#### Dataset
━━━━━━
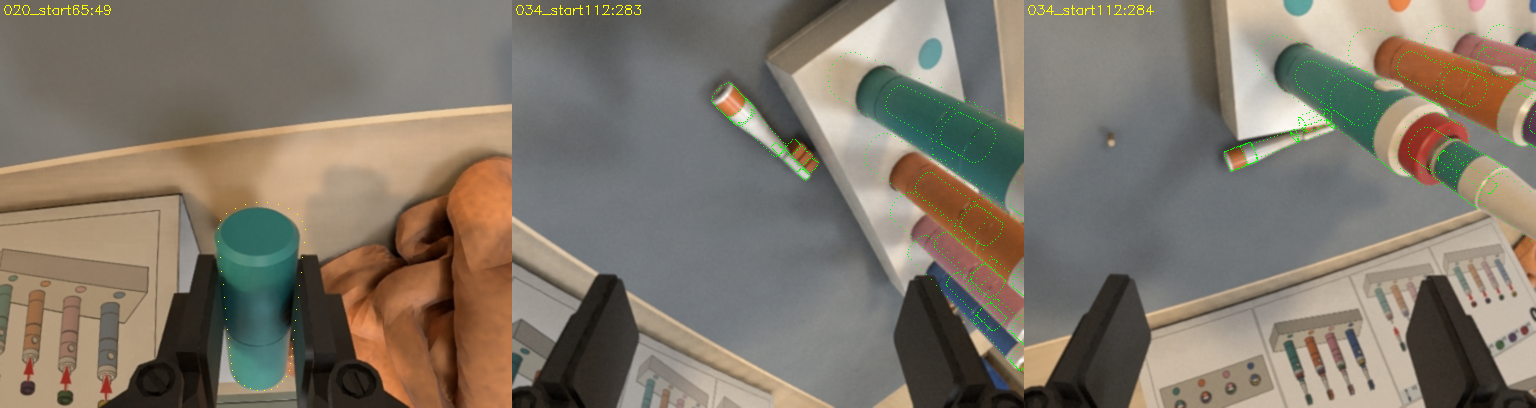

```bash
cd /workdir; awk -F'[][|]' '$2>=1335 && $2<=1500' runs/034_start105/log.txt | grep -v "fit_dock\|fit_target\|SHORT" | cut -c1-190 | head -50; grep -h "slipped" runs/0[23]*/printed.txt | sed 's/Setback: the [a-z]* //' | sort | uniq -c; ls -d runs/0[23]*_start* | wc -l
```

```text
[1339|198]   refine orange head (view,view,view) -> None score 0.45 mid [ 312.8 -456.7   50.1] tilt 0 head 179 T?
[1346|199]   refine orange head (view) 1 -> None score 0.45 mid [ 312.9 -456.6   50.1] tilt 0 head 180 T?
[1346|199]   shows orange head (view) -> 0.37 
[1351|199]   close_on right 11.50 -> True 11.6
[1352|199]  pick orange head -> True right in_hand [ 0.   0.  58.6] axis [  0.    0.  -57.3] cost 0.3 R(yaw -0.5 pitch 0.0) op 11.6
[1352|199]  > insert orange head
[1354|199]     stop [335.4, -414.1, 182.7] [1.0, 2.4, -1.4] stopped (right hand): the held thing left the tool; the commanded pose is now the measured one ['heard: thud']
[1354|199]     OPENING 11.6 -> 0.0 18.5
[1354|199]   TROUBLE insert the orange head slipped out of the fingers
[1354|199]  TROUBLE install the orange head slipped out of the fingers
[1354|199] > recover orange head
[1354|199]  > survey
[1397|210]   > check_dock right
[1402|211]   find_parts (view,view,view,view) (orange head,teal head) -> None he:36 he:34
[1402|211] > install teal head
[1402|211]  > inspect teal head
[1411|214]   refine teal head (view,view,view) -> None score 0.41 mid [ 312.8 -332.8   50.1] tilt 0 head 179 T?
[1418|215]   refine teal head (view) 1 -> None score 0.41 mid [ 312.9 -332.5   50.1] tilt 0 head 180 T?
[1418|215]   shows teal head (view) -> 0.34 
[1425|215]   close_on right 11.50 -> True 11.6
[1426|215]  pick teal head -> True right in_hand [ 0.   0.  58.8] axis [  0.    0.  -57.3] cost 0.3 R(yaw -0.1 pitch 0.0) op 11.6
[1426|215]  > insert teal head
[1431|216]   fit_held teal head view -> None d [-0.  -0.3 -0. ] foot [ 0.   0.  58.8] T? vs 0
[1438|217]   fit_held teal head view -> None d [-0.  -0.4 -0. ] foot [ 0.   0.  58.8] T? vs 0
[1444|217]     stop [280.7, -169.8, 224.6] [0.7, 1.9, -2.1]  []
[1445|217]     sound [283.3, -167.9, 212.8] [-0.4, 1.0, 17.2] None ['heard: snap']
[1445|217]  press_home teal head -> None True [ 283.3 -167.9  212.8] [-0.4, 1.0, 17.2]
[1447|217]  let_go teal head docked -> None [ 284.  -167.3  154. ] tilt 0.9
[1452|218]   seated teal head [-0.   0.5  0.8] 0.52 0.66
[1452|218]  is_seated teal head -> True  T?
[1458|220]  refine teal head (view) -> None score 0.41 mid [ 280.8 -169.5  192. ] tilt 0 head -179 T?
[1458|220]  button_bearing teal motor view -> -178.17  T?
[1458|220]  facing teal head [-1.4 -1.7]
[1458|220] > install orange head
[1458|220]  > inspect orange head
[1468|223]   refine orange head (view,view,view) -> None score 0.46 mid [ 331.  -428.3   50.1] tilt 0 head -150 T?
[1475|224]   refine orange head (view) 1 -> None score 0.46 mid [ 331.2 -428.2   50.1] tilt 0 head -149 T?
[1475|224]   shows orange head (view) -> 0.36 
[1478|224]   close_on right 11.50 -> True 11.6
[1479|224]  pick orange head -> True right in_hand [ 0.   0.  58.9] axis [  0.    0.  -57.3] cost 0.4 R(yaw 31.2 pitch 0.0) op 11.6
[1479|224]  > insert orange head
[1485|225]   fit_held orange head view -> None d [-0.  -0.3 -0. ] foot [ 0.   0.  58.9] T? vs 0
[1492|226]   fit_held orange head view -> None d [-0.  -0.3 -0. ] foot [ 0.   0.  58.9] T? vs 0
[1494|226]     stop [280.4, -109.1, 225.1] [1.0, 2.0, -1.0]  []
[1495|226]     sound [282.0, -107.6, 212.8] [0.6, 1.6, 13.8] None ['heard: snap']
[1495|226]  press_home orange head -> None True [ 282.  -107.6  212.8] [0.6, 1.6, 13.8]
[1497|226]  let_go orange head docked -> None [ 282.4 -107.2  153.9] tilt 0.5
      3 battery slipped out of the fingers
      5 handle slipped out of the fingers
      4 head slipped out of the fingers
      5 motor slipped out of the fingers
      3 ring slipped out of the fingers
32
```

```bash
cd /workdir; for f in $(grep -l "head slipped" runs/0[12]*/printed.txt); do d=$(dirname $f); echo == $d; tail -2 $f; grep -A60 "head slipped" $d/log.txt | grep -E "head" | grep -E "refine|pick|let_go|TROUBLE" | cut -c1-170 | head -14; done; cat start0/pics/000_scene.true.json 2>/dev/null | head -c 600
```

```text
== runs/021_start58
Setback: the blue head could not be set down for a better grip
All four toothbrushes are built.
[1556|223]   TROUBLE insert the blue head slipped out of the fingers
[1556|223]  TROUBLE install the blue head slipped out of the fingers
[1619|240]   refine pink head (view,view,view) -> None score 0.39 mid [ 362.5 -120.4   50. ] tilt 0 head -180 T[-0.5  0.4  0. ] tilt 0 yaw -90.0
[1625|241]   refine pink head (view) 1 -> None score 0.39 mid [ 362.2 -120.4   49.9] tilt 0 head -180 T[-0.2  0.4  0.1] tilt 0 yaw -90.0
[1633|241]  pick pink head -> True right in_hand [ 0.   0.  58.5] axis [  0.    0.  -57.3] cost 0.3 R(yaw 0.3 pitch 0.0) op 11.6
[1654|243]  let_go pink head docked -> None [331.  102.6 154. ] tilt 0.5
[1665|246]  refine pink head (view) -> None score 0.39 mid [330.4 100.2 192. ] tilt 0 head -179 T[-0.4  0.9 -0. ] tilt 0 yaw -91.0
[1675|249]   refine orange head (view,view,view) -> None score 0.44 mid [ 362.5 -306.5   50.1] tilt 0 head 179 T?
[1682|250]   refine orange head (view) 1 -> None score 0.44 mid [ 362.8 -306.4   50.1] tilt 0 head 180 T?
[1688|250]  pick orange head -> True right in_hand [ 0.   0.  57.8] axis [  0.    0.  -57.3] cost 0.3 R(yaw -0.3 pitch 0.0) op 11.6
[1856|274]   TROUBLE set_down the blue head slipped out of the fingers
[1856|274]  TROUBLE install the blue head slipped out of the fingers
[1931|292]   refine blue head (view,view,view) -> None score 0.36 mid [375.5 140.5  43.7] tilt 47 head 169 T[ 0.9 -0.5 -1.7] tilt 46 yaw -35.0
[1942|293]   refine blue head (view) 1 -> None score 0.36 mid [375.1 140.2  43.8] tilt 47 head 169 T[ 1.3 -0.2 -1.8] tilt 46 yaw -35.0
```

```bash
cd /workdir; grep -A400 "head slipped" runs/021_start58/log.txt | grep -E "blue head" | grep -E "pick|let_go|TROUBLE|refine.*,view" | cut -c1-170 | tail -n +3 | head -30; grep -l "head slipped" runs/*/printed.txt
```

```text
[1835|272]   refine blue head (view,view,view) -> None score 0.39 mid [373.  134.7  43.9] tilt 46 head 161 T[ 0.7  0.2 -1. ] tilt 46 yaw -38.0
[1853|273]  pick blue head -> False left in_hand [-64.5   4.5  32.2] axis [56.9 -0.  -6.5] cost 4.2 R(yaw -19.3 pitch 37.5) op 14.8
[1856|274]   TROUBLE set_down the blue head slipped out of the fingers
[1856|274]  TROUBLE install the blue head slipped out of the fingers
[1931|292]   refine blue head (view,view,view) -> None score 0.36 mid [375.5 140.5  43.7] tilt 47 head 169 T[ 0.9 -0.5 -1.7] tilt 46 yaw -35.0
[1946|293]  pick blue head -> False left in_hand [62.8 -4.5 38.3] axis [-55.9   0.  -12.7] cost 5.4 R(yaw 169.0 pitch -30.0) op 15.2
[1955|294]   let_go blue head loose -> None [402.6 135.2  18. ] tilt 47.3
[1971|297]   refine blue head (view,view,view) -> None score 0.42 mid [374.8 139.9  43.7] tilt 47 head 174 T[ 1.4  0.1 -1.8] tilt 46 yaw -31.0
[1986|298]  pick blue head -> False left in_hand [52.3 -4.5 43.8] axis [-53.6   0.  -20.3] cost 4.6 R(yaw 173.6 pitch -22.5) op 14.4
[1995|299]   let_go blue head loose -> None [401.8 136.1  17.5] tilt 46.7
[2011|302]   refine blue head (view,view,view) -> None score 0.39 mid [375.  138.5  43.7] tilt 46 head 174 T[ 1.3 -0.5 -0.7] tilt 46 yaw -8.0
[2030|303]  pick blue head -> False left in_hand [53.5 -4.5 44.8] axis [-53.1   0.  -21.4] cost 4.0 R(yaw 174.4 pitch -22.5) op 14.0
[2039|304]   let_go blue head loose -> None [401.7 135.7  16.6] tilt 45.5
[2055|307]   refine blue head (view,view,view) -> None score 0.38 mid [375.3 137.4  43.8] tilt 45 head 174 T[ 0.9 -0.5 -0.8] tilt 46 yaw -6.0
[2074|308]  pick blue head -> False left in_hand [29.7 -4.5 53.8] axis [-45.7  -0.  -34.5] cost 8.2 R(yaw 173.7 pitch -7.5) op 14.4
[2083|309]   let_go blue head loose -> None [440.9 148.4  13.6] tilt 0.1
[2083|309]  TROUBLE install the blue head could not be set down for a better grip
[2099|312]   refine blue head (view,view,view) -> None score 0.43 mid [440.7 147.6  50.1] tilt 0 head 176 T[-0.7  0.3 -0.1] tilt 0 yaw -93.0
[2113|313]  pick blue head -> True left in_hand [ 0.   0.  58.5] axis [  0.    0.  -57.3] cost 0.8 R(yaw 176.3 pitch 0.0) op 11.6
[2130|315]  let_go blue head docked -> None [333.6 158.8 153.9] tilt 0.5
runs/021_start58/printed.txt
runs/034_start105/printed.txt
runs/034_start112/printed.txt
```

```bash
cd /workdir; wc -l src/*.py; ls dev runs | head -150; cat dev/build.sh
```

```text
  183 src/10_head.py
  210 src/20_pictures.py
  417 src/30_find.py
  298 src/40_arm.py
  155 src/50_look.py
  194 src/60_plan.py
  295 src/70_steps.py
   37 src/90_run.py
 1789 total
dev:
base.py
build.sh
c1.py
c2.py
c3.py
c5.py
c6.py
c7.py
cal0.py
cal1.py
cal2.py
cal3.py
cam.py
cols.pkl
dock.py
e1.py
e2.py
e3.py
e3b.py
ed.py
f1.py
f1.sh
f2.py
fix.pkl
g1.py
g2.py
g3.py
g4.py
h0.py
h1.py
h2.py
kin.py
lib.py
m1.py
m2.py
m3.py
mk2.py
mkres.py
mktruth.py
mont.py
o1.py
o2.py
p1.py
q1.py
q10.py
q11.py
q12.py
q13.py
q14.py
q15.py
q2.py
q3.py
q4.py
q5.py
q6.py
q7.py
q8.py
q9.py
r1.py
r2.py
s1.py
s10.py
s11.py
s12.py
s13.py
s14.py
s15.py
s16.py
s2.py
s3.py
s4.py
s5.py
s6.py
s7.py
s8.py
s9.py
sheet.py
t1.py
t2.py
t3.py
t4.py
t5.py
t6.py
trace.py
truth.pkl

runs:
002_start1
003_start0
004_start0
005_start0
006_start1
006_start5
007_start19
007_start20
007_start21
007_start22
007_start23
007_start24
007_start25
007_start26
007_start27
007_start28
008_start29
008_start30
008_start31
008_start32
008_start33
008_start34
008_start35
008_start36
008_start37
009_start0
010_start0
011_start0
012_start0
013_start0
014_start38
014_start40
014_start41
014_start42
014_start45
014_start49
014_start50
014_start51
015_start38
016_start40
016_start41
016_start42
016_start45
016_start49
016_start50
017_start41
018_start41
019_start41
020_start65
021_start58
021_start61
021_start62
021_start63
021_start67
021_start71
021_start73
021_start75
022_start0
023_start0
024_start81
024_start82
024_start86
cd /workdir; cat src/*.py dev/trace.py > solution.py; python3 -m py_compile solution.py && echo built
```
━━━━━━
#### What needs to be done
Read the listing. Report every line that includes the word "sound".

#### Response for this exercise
[1445|217]     sound [283.3, -167.9, 212.8] [-0.4, 1.0, 17.2] None ['heard: snap']
[1495|226]     sound [282.0, -107.6, 212.8] [0.6, 1.6, 13.8] None ['heard: snap']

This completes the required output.